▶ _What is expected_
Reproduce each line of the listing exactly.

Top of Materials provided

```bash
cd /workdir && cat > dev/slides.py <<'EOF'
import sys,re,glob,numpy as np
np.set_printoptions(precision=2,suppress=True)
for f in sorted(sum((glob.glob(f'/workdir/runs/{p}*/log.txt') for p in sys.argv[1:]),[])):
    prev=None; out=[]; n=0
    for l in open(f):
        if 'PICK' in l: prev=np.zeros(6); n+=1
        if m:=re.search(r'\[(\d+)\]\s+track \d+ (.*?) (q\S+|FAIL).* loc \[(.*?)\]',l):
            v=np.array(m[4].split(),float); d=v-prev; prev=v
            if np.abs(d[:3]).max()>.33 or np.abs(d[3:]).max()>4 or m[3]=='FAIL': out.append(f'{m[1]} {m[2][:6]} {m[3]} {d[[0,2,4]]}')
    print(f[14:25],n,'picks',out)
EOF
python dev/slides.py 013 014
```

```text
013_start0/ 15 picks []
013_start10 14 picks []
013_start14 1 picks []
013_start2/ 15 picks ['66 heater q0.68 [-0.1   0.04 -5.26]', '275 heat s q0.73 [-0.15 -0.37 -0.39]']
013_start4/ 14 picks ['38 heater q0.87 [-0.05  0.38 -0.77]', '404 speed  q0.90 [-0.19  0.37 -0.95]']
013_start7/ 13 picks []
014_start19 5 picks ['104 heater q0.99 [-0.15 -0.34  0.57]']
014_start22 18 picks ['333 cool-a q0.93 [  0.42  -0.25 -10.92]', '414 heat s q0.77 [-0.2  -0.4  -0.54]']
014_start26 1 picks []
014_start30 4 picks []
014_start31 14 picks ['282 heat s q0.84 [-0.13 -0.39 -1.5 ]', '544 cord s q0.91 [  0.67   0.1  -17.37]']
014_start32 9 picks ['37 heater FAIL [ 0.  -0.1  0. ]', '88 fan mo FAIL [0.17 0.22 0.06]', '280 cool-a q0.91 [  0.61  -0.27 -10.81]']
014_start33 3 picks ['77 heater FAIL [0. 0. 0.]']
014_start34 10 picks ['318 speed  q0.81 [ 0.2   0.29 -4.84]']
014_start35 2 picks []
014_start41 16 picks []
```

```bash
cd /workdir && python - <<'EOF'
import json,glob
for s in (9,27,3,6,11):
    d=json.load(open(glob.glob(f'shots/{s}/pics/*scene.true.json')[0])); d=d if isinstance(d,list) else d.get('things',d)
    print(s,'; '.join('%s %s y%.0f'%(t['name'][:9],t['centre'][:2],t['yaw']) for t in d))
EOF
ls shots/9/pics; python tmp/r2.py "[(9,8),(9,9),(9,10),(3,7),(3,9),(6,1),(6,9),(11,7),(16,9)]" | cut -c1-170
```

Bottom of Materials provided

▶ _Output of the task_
```bash
cd /workdir && cat > dev/slides.py <<'EOF'
import sys,re,glob,numpy as np
np.set_printoptions(precision=2,suppress=True)
for f in sorted(sum((glob.glob(f'/workdir/runs/{p}*/log.txt') for p in sys.argv[1:]),[])):
    prev=None; out=[]; n=0
    for l in open(f):
        if 'PICK' in l: prev=np.zeros(6); n+=1
        if m:=re.search(r'\[(\d+)\]\s+track \d+ (.*?) (q\S+|FAIL).* loc \[(.*?)\]',l):
            v=np.array(m[4].split(),float); d=v-prev; prev=v
            if np.abs(d[:3]).max()>.33 or np.abs(d[3:]).max()>4 or m[3]=='FAIL': out.append(f'{m[1]} {m[2][:6]} {m[3]} {d[[0,2,4]]}')
    print(f[14:25],n,'picks',out)
EOF
python dev/slides.py 013 014
```

```text
013_start0/ 15 picks []
013_start10 14 picks []
013_start14 1 picks []
013_start2/ 15 picks ['66 heater q0.68 [-0.1   0.04 -5.26]', '275 heat s q0.73 [-0.15 -0.37 -0.39]']
013_start4/ 14 picks ['38 heater q0.87 [-0.05  0.38 -0.77]', '404 speed  q0.90 [-0.19  0.37 -0.95]']
013_start7/ 13 picks []
014_start19 5 picks ['104 heater q0.99 [-0.15 -0.34  0.57]']
014_start22 18 picks ['333 cool-a q0.93 [  0.42  -0.25 -10.92]', '414 heat s q0.77 [-0.2  -0.4  -0.54]']
014_start26 1 picks []
014_start30 4 picks []
014_start31 14 picks ['282 heat s q0.84 [-0.13 -0.39 -1.5 ]', '544 cord s q0.91 [  0.67   0.1  -17.37]']
014_start32 9 picks ['37 heater FAIL [ 0.  -0.1  0. ]', '88 fan mo FAIL [0.17 0.22 0.06]', '280 cool-a q0.91 [  0.61  -0.27 -10.81]']
014_start33 3 picks ['77 heater FAIL [0. 0. 0.]']
014_start34 10 picks ['318 speed  q0.81 [ 0.2   0.29 -4.84]']
014_start35 2 picks []
014_start41 16 picks []
```

```bash
cd /workdir && python - <<'EOF'
import json,glob
for s in (9,27,3,6,11):
    d=json.load(open(glob.glob(f'shots/{s}/pics/*scene.true.json')[0])); d=d if isinstance(d,list) else d.get('things',d)
    print(s,'; '.join('%s %s y%.0f'%(t['name'][:9],t['centre'][:2],t['yaw']) for t in d))
EOF
ls shots/9/pics; python tmp/r2.py "[(9,8),(9,9),(9,10),(3,7),(3,9),(6,1),(6,9),(11,7),(16,9)]" | cut -c1-170
```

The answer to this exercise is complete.